“We write for the same reason that we walk, talk, climb mountains or swim the oceans – because we can. We have some impulse within us that makes us want to explain ourselves to other human beings.” – Maya Angelou
An Introduction to Contemporary Black Writers
The Black Experience and Its Writers list came into existence because we wanted readers of keepypsiblack.org and its platforms to learn about the Black experience from the point of view of other Black writers. In our years of challenging white silence (individually and as a collective), we have learned to avoid comment sections –most are unmediated cesspools, allowing for racist retorts to reign over high-level engagement. Today’s media publish a limiting number of stories written by Black writers, restricting people of noncolor interpretation while at the same time further encouraging k:yb project leadership to produce and share direct, immediate content.

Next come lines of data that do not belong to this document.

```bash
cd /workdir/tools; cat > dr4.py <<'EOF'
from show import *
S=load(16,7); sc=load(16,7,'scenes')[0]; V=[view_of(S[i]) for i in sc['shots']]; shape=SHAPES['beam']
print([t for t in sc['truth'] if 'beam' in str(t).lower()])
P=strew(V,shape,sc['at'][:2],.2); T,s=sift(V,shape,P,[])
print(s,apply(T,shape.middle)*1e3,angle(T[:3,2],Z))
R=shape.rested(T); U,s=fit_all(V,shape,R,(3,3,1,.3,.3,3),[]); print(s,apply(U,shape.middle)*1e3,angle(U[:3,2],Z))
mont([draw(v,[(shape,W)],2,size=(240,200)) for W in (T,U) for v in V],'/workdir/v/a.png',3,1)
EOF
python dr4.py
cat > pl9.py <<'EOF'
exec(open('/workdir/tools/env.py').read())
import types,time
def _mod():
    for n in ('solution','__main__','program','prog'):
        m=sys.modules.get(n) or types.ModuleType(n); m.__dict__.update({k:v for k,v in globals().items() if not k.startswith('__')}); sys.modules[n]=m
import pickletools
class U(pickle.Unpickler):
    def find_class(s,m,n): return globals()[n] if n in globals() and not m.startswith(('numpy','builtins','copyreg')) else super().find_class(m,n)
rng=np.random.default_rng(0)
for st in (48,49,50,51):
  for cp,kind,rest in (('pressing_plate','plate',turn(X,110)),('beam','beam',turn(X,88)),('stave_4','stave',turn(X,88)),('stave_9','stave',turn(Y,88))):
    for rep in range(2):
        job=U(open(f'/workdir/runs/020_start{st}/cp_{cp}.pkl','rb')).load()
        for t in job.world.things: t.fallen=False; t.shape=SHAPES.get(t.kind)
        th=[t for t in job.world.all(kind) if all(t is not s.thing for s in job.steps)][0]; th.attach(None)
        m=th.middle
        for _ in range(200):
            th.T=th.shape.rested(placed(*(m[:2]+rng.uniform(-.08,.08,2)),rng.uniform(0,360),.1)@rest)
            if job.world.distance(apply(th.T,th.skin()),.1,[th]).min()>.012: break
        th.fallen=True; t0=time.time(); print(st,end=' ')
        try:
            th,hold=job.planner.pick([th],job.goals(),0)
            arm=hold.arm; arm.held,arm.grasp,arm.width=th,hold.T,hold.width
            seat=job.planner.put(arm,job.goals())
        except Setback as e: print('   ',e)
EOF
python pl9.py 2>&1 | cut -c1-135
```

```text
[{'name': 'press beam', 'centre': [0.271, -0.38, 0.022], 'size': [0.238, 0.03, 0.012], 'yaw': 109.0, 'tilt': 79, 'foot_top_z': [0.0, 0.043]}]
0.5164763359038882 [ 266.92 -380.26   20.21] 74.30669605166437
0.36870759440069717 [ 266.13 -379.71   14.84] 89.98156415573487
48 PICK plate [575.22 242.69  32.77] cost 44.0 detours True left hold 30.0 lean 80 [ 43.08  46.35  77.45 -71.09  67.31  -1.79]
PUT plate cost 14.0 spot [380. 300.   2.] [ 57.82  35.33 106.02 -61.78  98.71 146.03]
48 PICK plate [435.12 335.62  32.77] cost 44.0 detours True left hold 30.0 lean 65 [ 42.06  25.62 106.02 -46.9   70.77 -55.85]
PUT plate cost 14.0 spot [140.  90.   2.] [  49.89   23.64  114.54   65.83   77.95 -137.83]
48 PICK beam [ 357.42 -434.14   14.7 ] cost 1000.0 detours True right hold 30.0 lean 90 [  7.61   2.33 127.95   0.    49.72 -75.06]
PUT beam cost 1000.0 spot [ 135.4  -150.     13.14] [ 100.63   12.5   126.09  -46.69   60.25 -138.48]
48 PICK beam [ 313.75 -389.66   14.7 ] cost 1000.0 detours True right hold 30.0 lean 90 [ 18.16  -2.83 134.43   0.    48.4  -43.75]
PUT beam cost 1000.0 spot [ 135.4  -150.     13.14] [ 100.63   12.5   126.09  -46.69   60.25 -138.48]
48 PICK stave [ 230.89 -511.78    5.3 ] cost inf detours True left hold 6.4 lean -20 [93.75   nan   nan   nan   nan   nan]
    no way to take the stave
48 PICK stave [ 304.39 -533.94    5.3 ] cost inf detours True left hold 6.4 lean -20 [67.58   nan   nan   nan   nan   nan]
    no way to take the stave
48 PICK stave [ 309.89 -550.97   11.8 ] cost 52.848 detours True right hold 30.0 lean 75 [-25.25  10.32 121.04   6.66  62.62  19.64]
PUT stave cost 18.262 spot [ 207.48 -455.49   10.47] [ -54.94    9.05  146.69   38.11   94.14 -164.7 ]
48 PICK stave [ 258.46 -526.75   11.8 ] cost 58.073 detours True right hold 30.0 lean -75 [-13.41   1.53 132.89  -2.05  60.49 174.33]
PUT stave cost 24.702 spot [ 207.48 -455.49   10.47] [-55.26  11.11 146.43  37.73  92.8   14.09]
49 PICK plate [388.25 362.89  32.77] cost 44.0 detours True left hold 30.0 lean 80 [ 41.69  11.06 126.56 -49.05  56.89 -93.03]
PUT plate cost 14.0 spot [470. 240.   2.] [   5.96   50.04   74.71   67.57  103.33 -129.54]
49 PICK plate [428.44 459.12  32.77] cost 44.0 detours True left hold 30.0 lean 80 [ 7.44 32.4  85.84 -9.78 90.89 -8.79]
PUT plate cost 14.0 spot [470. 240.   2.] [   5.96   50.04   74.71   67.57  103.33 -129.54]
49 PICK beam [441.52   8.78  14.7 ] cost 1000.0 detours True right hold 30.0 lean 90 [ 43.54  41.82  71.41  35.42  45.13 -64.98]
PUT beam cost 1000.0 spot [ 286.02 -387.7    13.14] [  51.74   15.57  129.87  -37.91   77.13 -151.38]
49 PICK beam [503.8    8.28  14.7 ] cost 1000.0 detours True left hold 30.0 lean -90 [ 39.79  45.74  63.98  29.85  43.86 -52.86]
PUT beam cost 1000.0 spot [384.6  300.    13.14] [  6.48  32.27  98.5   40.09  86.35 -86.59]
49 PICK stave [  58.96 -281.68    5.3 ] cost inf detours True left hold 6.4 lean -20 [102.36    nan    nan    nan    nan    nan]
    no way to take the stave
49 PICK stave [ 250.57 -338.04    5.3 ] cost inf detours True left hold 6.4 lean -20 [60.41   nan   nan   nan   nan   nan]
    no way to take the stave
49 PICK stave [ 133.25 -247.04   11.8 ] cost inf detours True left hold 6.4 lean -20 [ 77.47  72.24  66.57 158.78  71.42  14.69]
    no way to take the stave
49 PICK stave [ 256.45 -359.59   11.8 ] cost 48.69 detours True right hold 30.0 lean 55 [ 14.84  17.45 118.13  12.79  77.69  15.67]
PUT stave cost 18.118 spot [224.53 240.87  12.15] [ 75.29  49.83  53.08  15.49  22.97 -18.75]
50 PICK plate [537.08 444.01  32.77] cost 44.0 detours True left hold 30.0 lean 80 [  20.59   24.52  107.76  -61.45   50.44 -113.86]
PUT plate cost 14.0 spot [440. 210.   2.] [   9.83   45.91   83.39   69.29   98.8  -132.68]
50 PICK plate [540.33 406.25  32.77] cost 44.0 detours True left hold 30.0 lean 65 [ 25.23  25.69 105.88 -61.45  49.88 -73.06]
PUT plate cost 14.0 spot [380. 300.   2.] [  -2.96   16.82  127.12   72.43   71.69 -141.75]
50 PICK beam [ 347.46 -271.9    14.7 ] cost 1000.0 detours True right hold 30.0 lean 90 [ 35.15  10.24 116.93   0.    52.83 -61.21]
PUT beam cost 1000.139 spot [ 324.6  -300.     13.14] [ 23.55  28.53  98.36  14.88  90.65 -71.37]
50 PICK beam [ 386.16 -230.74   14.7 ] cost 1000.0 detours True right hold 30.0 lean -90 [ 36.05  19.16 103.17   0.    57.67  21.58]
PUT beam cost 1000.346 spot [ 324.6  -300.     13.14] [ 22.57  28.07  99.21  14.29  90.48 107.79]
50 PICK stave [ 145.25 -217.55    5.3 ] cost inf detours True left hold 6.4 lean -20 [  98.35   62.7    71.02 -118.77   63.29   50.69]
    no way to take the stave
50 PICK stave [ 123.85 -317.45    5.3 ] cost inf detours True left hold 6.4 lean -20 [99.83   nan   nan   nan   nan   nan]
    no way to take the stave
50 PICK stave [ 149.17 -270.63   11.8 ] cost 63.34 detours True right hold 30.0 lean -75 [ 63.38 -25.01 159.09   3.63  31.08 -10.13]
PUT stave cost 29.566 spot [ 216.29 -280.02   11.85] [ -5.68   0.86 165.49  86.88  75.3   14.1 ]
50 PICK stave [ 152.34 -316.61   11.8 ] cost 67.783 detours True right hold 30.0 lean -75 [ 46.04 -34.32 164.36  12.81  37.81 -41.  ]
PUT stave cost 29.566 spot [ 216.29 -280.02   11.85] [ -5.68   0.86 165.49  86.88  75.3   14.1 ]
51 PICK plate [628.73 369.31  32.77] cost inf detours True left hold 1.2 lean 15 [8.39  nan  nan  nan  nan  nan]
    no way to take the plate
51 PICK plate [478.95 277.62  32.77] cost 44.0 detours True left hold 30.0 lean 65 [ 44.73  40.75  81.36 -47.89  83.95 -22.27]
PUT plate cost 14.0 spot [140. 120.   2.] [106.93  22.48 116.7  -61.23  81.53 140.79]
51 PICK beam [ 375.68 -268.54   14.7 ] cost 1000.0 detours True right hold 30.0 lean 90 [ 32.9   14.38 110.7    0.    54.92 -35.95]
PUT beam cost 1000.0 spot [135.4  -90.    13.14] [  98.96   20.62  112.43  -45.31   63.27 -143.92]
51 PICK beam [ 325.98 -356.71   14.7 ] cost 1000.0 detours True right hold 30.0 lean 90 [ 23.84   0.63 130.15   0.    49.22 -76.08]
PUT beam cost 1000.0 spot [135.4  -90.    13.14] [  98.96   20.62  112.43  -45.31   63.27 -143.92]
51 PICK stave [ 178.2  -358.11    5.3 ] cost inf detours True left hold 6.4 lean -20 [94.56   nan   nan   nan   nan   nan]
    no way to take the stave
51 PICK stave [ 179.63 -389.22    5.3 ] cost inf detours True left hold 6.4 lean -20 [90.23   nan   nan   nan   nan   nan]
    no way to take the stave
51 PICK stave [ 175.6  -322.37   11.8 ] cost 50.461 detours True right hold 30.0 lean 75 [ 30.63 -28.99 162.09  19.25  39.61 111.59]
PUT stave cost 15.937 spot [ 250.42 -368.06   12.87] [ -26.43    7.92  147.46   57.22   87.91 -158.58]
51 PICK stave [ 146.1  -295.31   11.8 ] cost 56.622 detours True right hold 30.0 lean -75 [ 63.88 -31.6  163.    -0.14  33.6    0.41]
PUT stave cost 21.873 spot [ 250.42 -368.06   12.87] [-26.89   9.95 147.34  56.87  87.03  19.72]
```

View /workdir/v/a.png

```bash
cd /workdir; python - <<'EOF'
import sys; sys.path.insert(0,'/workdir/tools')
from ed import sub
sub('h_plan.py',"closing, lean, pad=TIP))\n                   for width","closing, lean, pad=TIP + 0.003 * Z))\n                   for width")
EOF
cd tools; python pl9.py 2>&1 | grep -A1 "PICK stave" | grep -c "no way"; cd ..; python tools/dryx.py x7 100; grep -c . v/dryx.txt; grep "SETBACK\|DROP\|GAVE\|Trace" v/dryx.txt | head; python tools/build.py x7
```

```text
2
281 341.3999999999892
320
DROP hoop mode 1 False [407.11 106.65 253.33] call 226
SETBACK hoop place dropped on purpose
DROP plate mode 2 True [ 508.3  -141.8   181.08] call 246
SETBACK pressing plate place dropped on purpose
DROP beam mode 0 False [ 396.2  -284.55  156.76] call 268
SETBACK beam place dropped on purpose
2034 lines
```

We have created this list to honor today’s courageous, much-needed Black writers, arranged in no specific order, followed by their handle, publisher, or book title to help folks understand the writer’s scope, and the lively interaction between the writers themselves in relation to over two centuries of Black-authored publications. The Black Experience and Its Writers, twenty-eight writers and their works receive primary attention. The twenty-eight blogs, timelines, and publications include men, women, queers, and transgendered. The list’s organization (by date of a recent, thought-provoking tweet, online article, or publication) reflects the important stages in the evolution of the development of Black content, since the inception of the BLM movement.
People of noncolor need guidance in learning how to read stories written by Black writers intelligently and how to respond to them coherently. We recommend that readers concentrate on writer, Alicia Garza, Co-founder of Black Lives Matter. It’s important the readers review Alicia Garza’s speeches and writing, especially if one is not familiar with the movement.
Opal Tometi, @opalayo Gillian B. White, The Atlantic Dan Green, Michigan In Color Robert Green II, The Society for U.S. Intellectual History Crystal Marie Fleming, Resurrecting Slaves Mary Ratcliff, SF Bay View Jessica Care More, Sunlight Through Bullet Holes Ta-Nehisi Coats, The Atlantic Austin McCoy, Ann Arbor to Ferguson Patrisse Cullors, @osope Toni Love, The Black Body Jerome S. Nichols, Let's Talk About Sex Shaadi Devereaux, Black Girl Dangerous Jennifer White, Michigan Radio Michael David Marshall, @directedbymike Janet Mock, Redefining Realness Tony Morgan, Radical Washtenaw DeRay Mckesson, @deray Jeremy Allen, Mlive Amanda Alexander, @A_S_Alexander Katrease Stafford, The Detroit Free Press Darius Simpson, @wordplayfordays Jelani Cobb, The New Yorker Montgomery Jones, Film Obsession Errin Whack, Associated Press Sofia Quintero, The Huffington Post Hilton Als, White Girls
The above list of Black writers focus on the following themes (but not limited to): state violence, police brutality, for-profit development, gentrification, use-of-force continuum, concentrated poverty, the black body, liberation, social equity, fair housing, African-American culture, decolonization, public education, and food access. Like our 19th-century Black writers, today’s bloggers, journalists, and poets are still trying to denounce white gaze, white silence, and white supremacy.